No intervalo foquei em conhecer alguém. Qualquer pessoa que falasse, até porque são tantos meses aqui e nenhum amigo. Mirei na mexicana Vanessa. Apontei e … “Oi Vanessa, você é de onde?” Bullshit. Icebreaker. Ela riu e respondeu em espanhol. A partir desse dia não soltei ela mais. A nós se juntaram Thapa, do Nepal, Vanina e Valentina, da Bulgária, Irina, de Moldova e Alberto, colombiano. Como diria Vanessa: Los latinos. As pessoas com que eu me sento no intervalo, estudo, gargalho e tudo mais.

A outra metade da sala, agrupa aqueles que têm medo da gente. Ao meu ver porque né? Brasileiro, bunda, peito, samba, esteriótipos. Os mesmos que perguntam se eu sei sambar, se eu uso fio-dental e que arregalam os olhos quando eu entro na sala e dou um abraço apertado em cada um do meu “grupo”.  E os mesmos que nunca me dizem oi quando eu chego, o que me faz pensar: aonde foi que eu errei? hehe  (Tentei por uma semana chegar mais cedo, sentar e conversar.
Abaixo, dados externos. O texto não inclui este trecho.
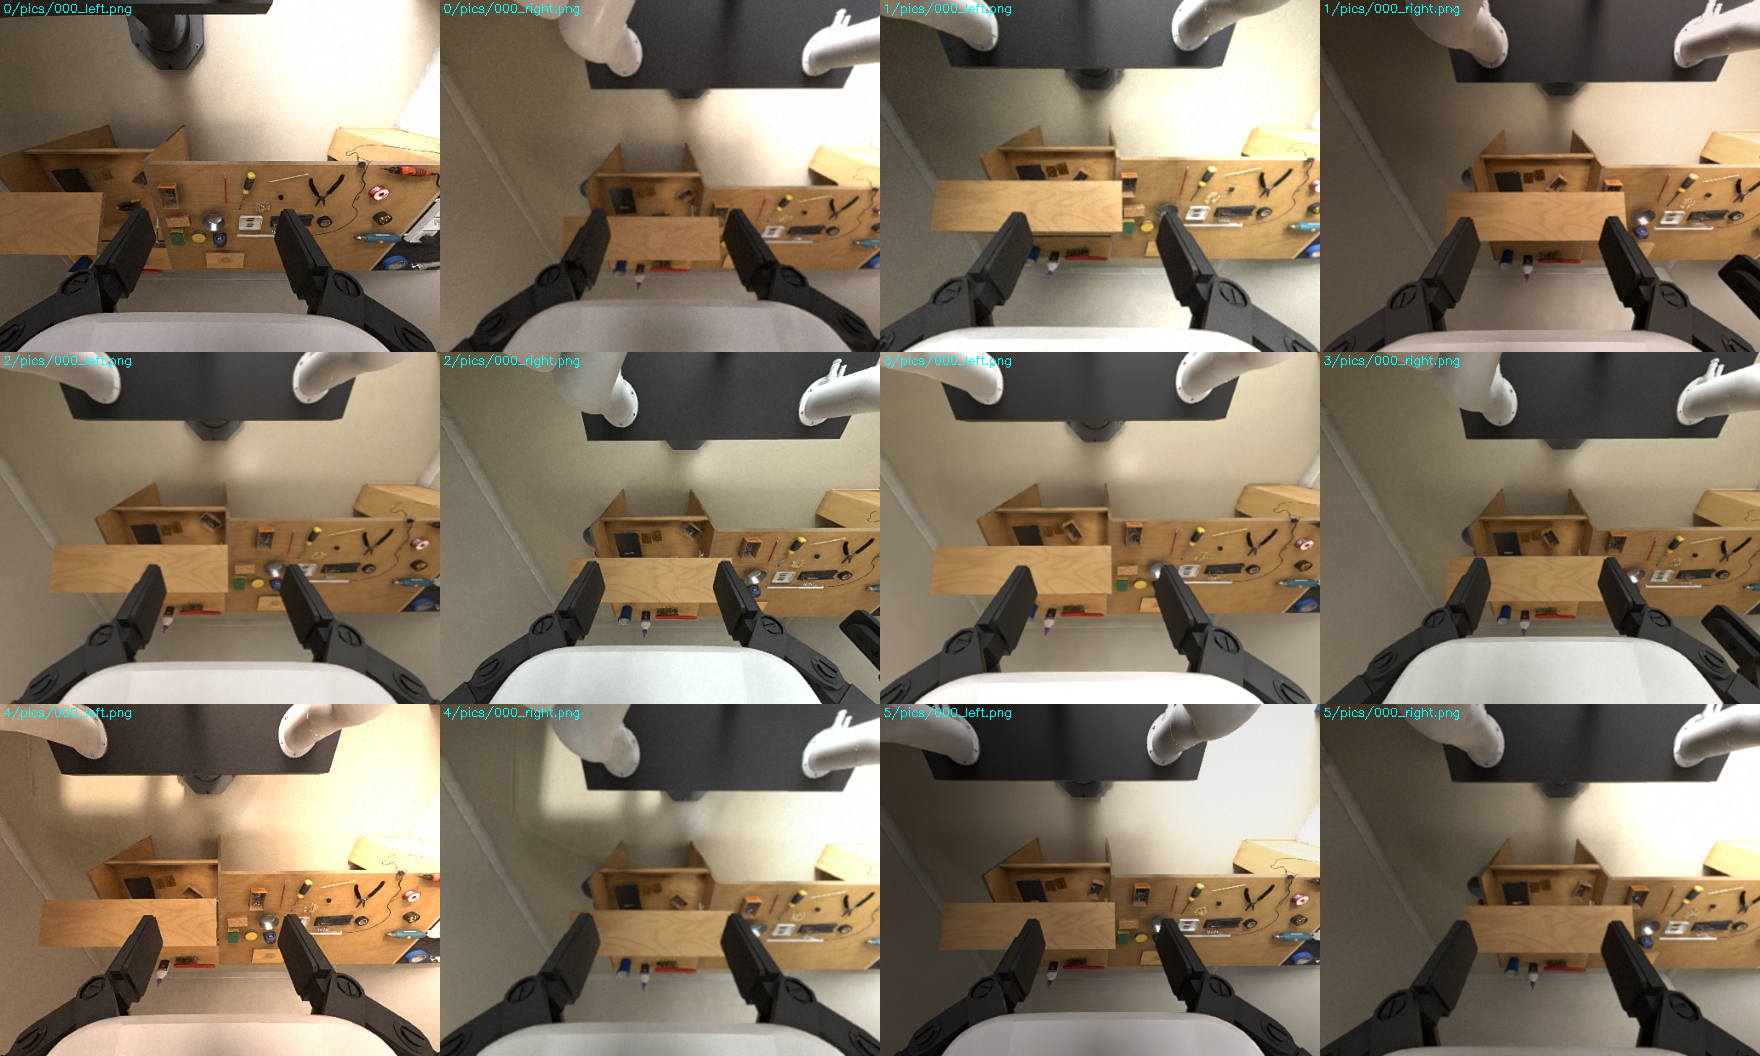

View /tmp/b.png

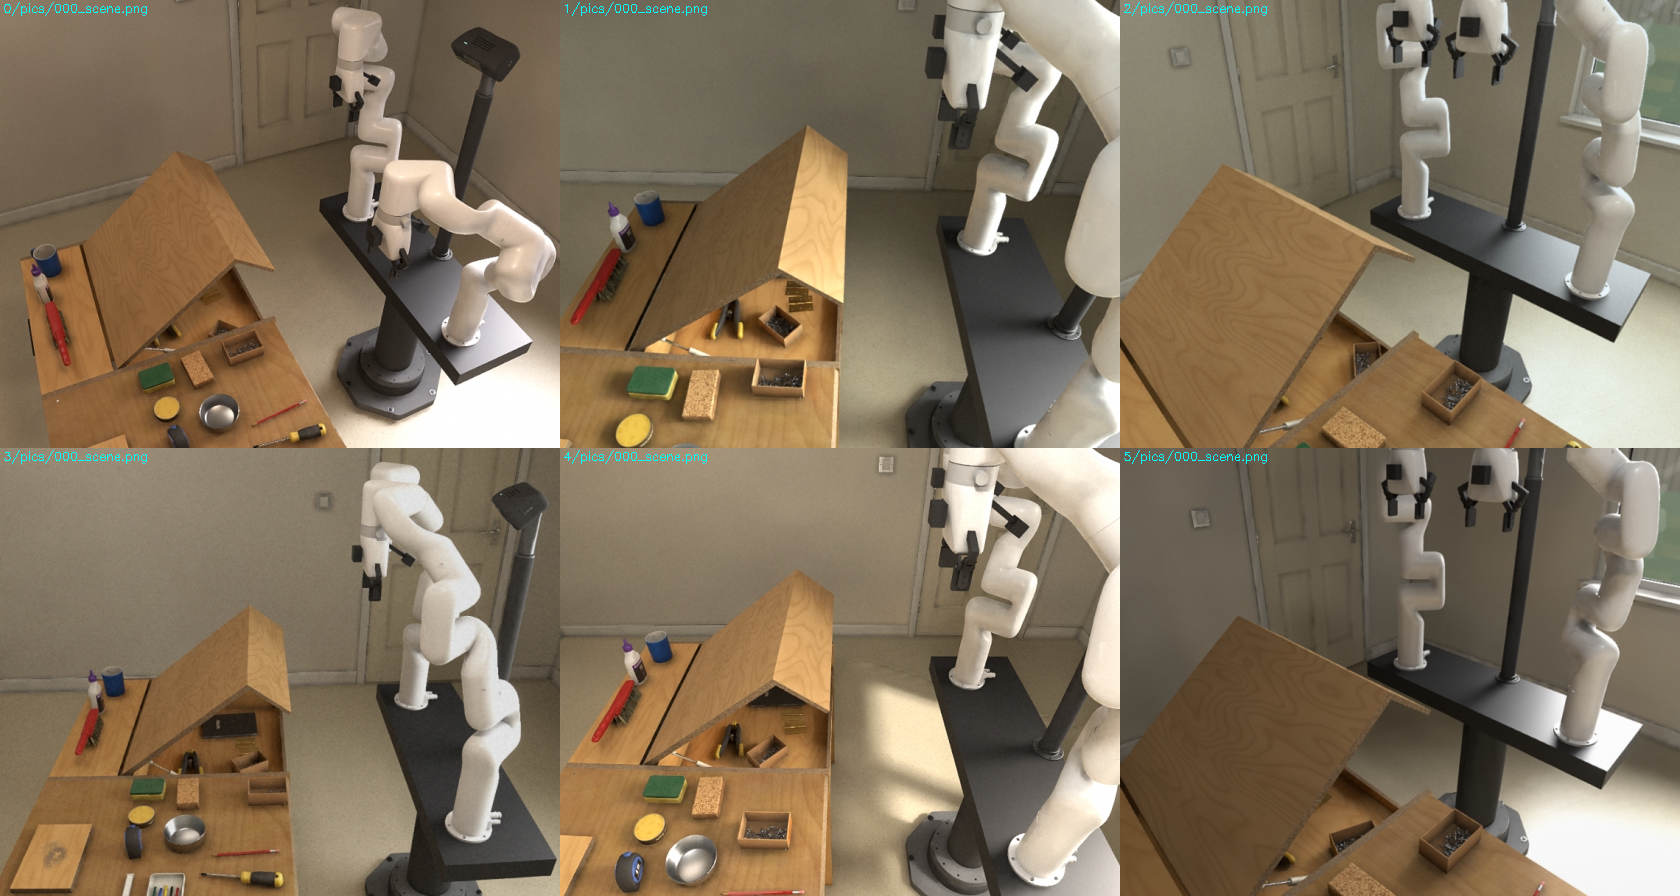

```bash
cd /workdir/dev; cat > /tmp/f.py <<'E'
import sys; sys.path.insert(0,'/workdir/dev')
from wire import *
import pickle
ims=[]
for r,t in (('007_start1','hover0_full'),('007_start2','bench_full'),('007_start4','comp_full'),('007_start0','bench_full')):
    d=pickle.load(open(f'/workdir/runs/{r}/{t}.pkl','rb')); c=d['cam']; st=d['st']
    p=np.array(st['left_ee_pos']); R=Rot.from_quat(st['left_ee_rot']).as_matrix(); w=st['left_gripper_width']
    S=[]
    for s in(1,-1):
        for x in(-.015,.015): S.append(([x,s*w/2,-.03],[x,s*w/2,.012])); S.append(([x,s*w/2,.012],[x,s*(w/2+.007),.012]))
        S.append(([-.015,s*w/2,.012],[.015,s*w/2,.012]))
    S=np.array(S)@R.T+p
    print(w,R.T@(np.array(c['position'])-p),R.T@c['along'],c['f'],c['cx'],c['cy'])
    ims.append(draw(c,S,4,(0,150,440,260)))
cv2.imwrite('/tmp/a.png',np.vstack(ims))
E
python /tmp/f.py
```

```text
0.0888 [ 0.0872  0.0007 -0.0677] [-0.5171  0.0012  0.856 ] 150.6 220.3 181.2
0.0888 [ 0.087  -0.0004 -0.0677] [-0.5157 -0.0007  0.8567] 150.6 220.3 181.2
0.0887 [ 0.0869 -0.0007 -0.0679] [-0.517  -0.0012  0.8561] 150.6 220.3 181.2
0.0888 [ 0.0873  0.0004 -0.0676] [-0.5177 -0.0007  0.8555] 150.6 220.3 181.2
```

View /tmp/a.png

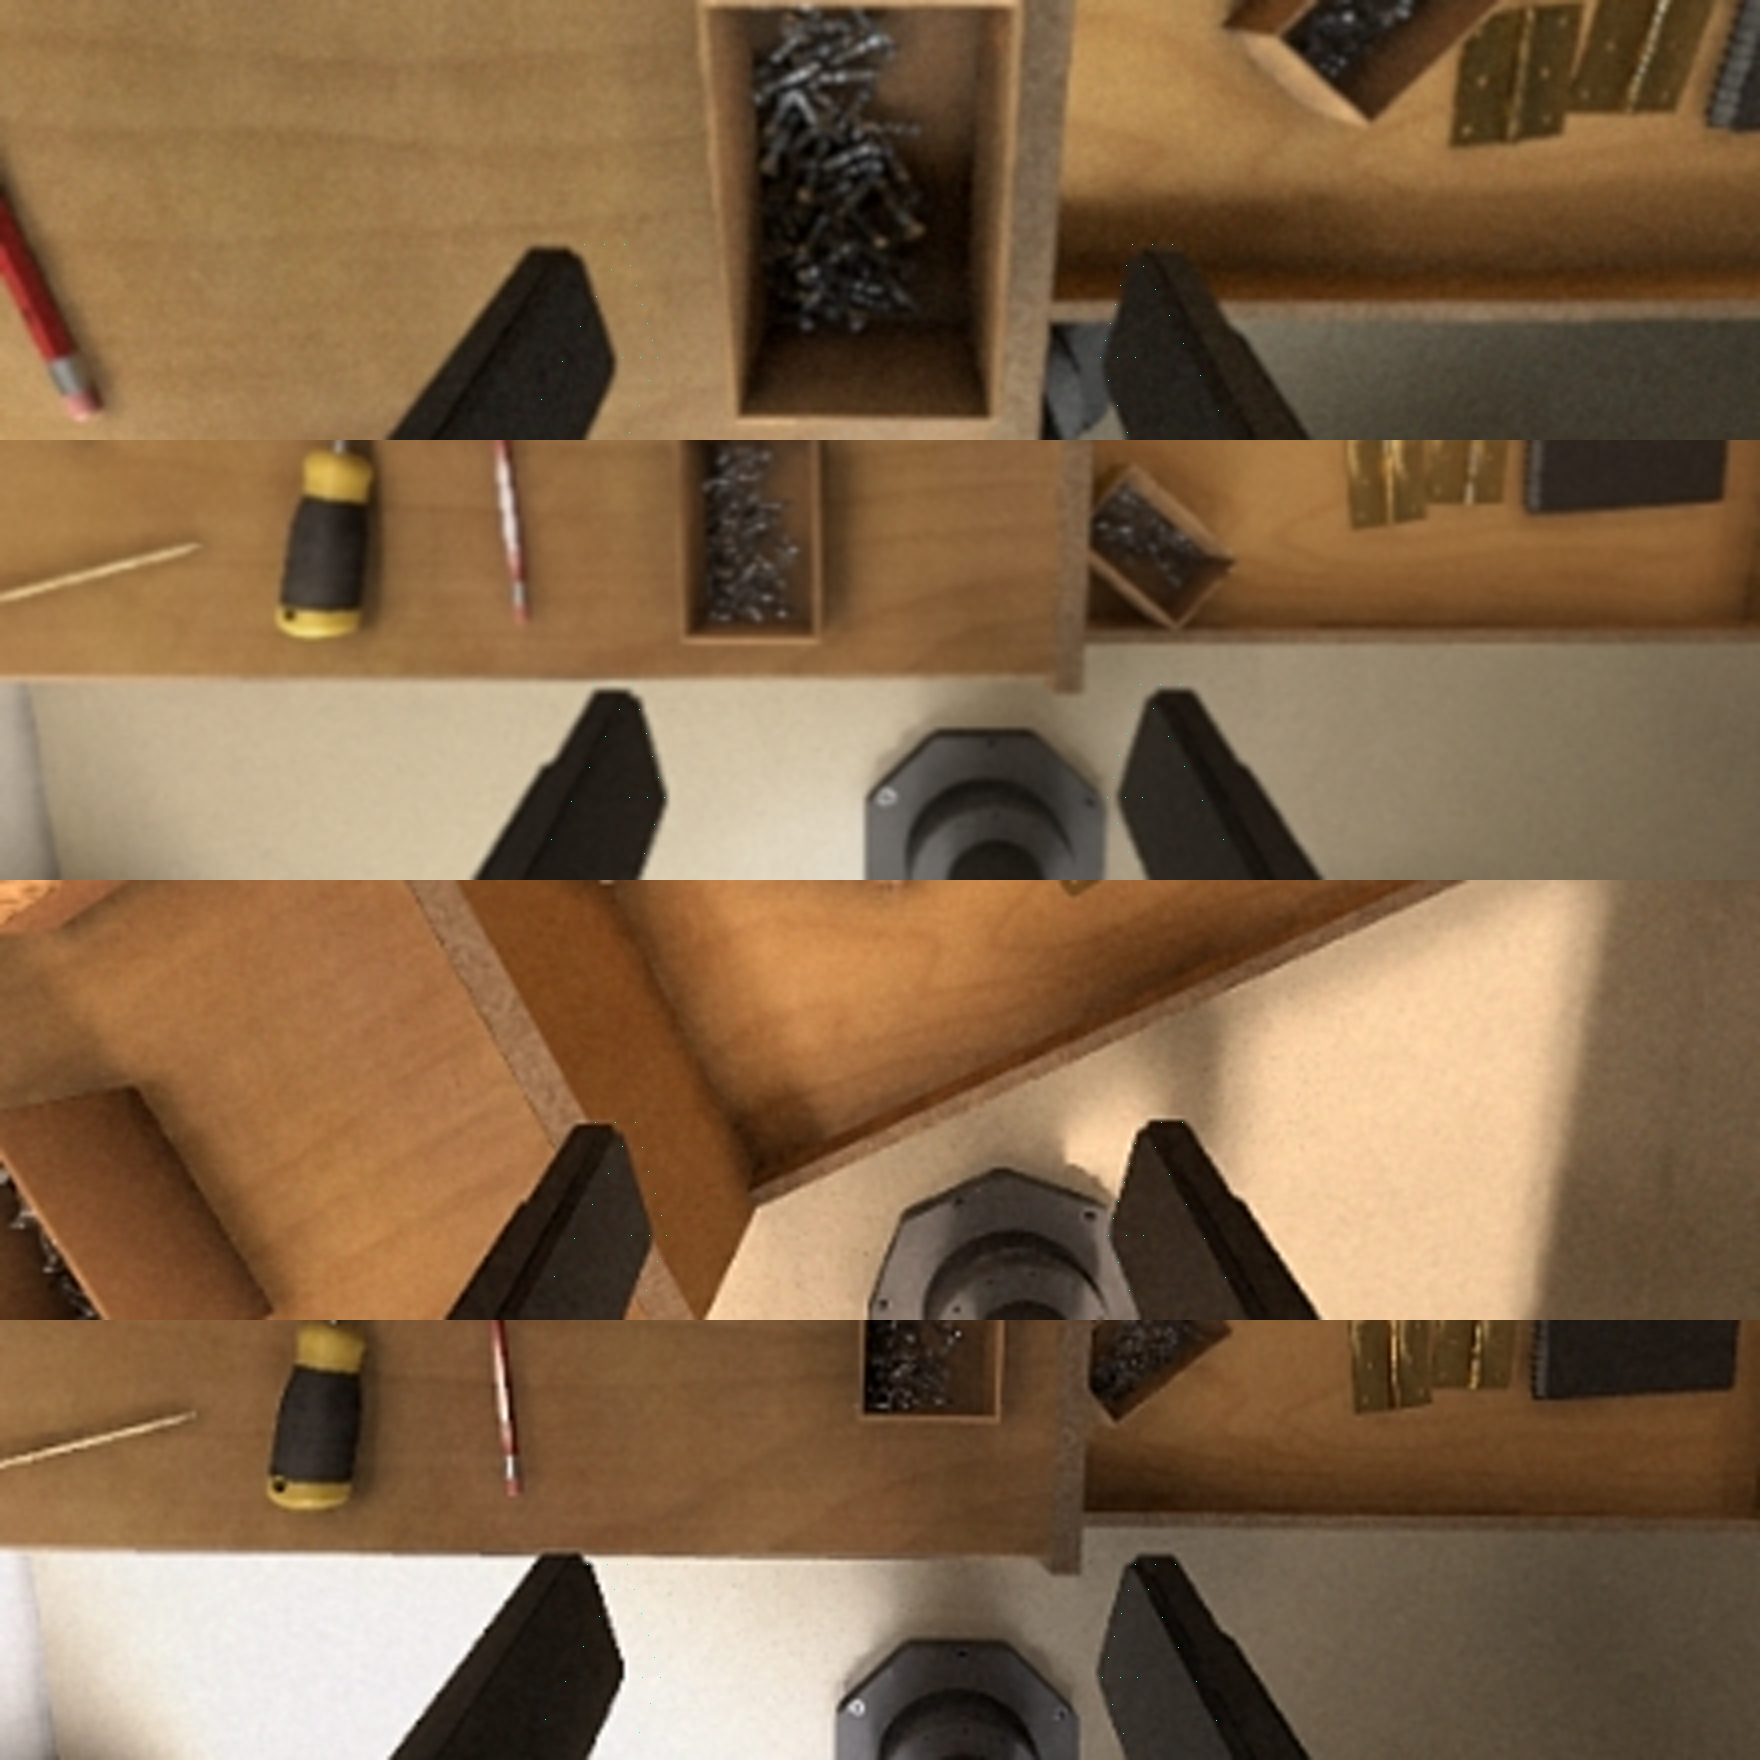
Gente, ninguém falava comigo! Pedi ajuda para me epxlicarem uma dúvida, fingiram que não ouviram hahahahahaha).

Duas professoras. Imigrantes, assim como eu, me ensinando norueguês. Me mostrando que a Noruega é um país acolhedor e que não se muda um norueguês. Que eles bebem muita cerveja, são de poucos amigos e que são extremamente apaixonados pela… Noruega!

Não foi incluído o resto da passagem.